Décès de Dennis Edney, l’avocat persévérant d’Omar Khadr
Radio-canada Et Cbc
2024-01-05 10:15:34
Cet avocat avait défendu avec succès Omar Khadr devant la Cour suprême. Il s’est éteint.
L’avocat Dennis Edney est décédé le 30 décembre, à l’âge de 77 ans, a annoncé sa famille.
Il a passé les dernières années de sa carrière à défendre Omar Khadr, un jeune Canadien accusé de terrorisme en Afghanistan et emprisonné à Guantanamo pendant plus d’une décennie.

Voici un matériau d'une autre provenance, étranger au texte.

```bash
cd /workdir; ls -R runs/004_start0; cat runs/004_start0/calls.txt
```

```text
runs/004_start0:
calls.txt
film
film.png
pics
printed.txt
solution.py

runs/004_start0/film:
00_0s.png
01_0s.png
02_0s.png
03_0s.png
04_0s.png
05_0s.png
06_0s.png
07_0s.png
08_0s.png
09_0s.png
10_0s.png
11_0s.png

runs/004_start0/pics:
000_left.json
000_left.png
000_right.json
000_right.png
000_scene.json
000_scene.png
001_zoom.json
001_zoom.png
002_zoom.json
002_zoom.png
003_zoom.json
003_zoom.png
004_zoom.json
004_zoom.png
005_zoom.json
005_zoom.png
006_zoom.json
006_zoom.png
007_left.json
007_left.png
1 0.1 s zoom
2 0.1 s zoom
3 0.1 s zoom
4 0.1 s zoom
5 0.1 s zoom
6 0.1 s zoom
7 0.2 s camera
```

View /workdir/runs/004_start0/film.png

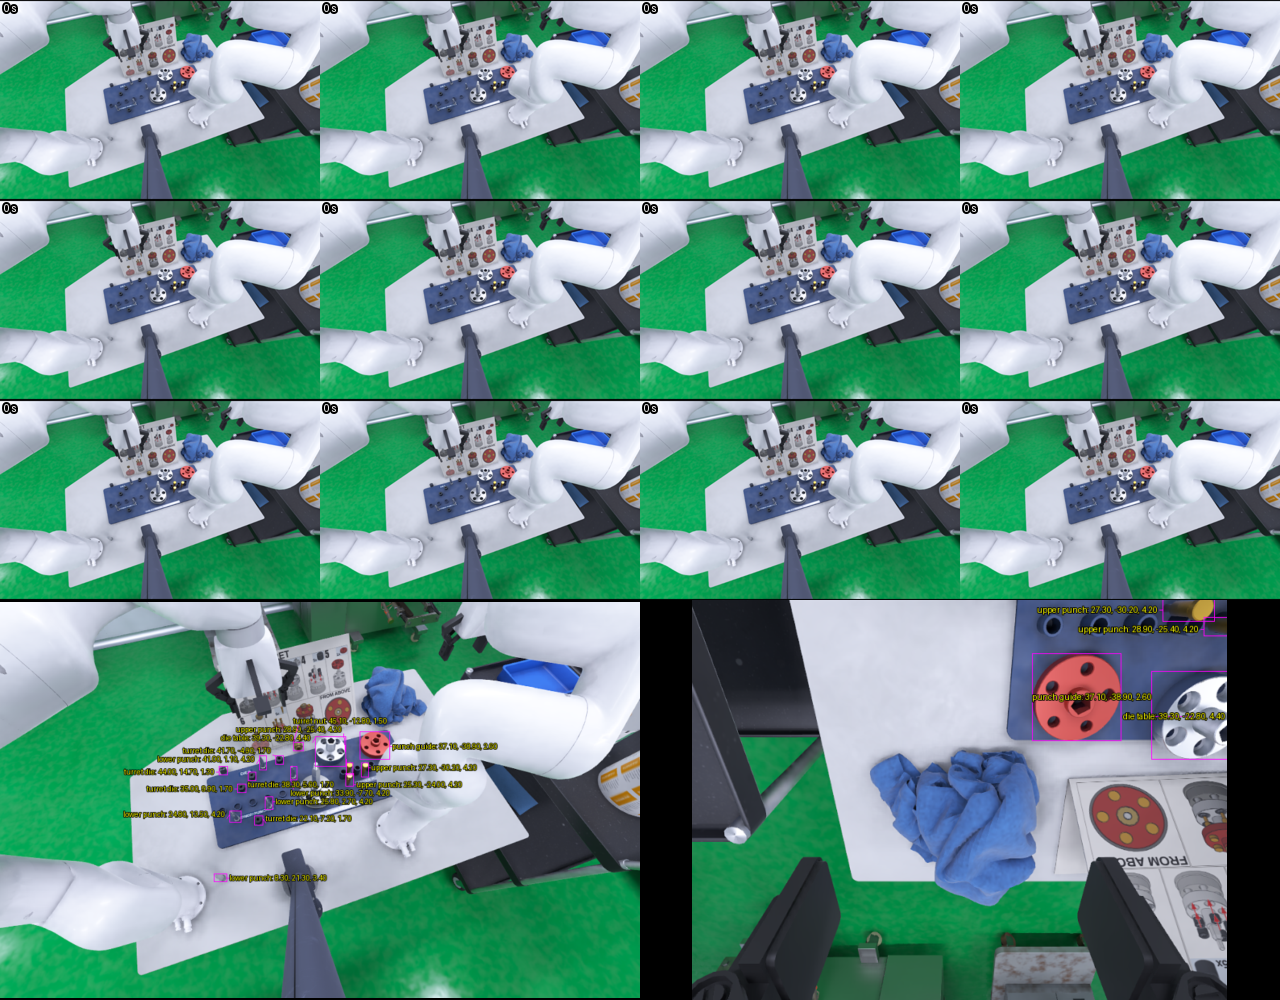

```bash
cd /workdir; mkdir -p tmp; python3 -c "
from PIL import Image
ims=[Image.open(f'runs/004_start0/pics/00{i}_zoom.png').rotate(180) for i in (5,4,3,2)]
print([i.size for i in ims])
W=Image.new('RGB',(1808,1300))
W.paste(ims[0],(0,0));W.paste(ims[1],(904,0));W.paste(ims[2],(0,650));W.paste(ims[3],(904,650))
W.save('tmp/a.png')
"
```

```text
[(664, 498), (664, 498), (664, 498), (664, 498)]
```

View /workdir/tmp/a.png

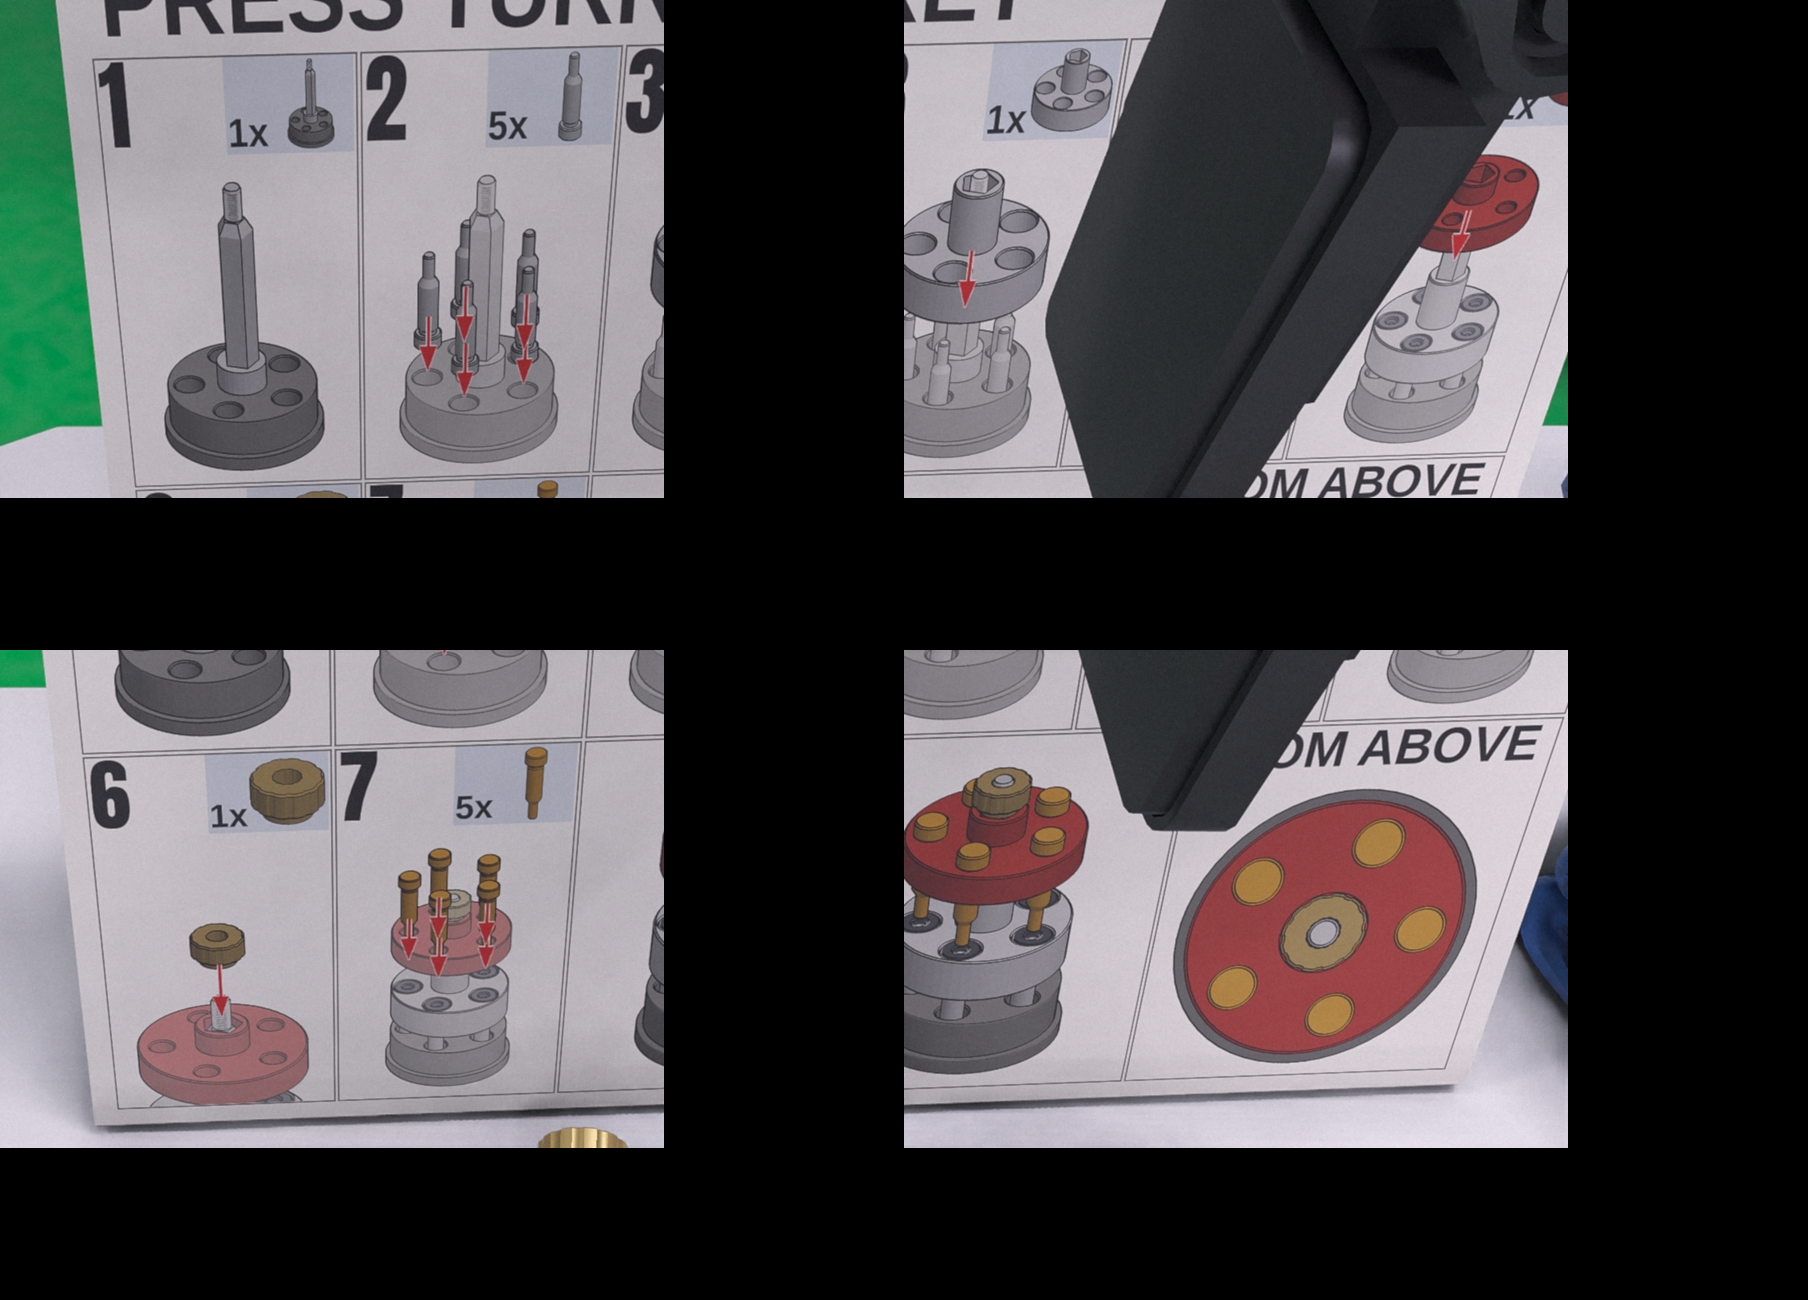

« Sa pratique juridique reflétait sa passion pour la justice et son esprit indomptable », peut-on lire dans l’avis de décès. « Tragiquement, la démence a pris la vie de cet homme exceptionnel. »
Dans les années 2000, Dennis Edney a commencé à défendre pro bono Omar Khadr, alors incarcéré dans la prison militaire américaine de Guantanamo, à Cuba. Omar Khadr avait été arrêté en Afghanistan en 2002, à l’âge de 15 ans, et accusé d’avoir tué un soldat américain.
Le combat de M. Khadr devant les tribunaux s’est étalé sur plus d’une décennie. Dennis Edney a plaidé trois fois pour lui devant la Cour suprême du Canada.
Au fil des ans, il a remporté trois victoires consécutives devant le plus haut tribunal du pays, au terme desquelles la Cour a notamment reconnu que ses droits fondamentaux avaient été bafoués.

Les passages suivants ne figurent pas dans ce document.